The detection unit includes a pressure sensor that detects that the user is seated on the toilet seat,
The specifying unit is configured to identify a user corresponding to user information that the acquisition unit has continuously acquired while the pressure sensor is detecting that the user is seated on the front seat. The health monitoring system according to claim 3, wherein the health monitoring system is specified as a user.
The detection unit includes an opening / closing detection sensor for detecting opening / closing of a door provided for a private room in which the toilet is installed,
The specifying unit specifies the user corresponding to the user information that the acquisition unit has continuously acquired as the user of the toilet while the open / close detection sensor detects the opening / closing of the door twice. The monitoring system according to claim 3.
The health monitoring system further comprises:
For each user, a storage unit is provided for storing action information indicating action contents from when the user enters the private room in which the toilet is installed until the user leaves.
The identification unit identifies the user by comparing the behavior from when the user enters the private room in which the toilet is installed to when the user exits the behavior information indicated in the storage unit. The health monitoring system according to claim 3.
The specific unit includes a behavior from when the user enters the private room in which the toilet is installed to when the user exits, and a toilet installed in another private room adjacent to the private room in which the toilet is installed.

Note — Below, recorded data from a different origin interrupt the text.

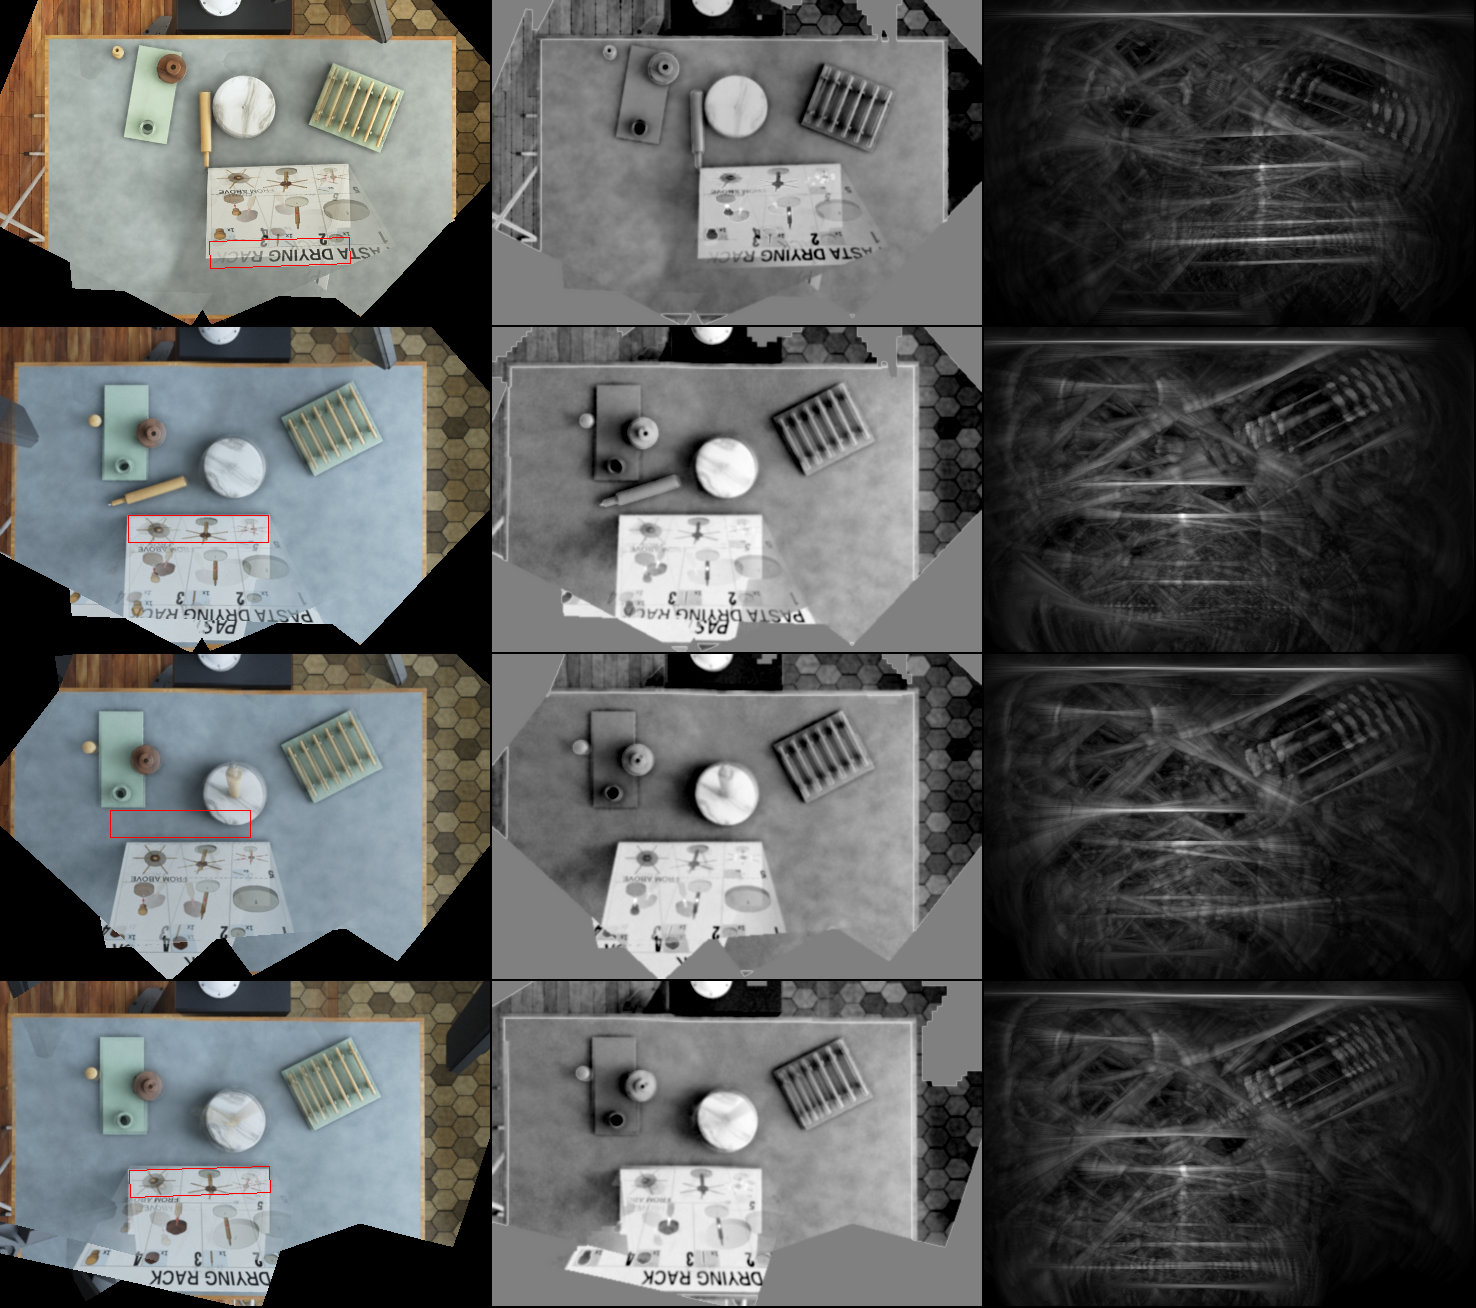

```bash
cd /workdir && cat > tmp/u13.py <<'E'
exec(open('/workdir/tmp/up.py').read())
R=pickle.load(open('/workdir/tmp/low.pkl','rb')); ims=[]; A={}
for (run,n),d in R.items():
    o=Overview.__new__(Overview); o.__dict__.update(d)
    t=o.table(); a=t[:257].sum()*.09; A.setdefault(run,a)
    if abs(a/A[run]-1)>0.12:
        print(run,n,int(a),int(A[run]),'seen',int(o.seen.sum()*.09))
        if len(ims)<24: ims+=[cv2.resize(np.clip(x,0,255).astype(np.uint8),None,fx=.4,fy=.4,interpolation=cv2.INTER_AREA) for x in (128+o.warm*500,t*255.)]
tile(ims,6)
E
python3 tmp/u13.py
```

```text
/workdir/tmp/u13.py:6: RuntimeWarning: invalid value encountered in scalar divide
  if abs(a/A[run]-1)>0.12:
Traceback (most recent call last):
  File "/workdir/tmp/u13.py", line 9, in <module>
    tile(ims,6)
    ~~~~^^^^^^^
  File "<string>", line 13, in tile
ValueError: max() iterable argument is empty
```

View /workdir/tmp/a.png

The health monitoring system according to claim 1, wherein the user is specified based on behaviors of other users to be used.
The health monitoring system further includes:
The health monitoring according to claim 1, wherein the storage unit includes a registration unit that registers and registers at least one of the liquid information, the urination information, and the disease for each user. system.
A detection step for detecting that a user has entered a predetermined range from the toilet;
An acquisition step of periodically obtaining user information for identifying the user by performing wireless communication with a communication device held by the user existing within a predetermined range from the toilet;
A specific step of identifying the user based on the user information;
A measuring step of measuring the urination of the user of the toilet or the potential of the accumulated water into which the urination flows;
An analysis step of generating urination information by analyzing the urine component of the user based on the potential measured in the measurement step;
A guessing step of guessing the user's disease based on the urination information;
Including health monitoring methods.
On the computer,
A detection function for detecting that a user has entered the toilet within a predetermined range;
An acquisition function for periodically acquiring user information for identifying the user by performing wireless communication with a communication device held by the user within a predetermined range from the toilet;
A specific function for identifying the user based on the user information;
A measurement function for measuring the urination of the user of the toilet or the potential of the stored water into which the urination flows;
An analysis function for generating urination information by analyzing the urine component of the user based on the potential measured by the measurement function;
Based on the urination information, a guess function to guess the user's disease,
A computer-readable non-temporary recording medium on which a health monitoring program is recorded.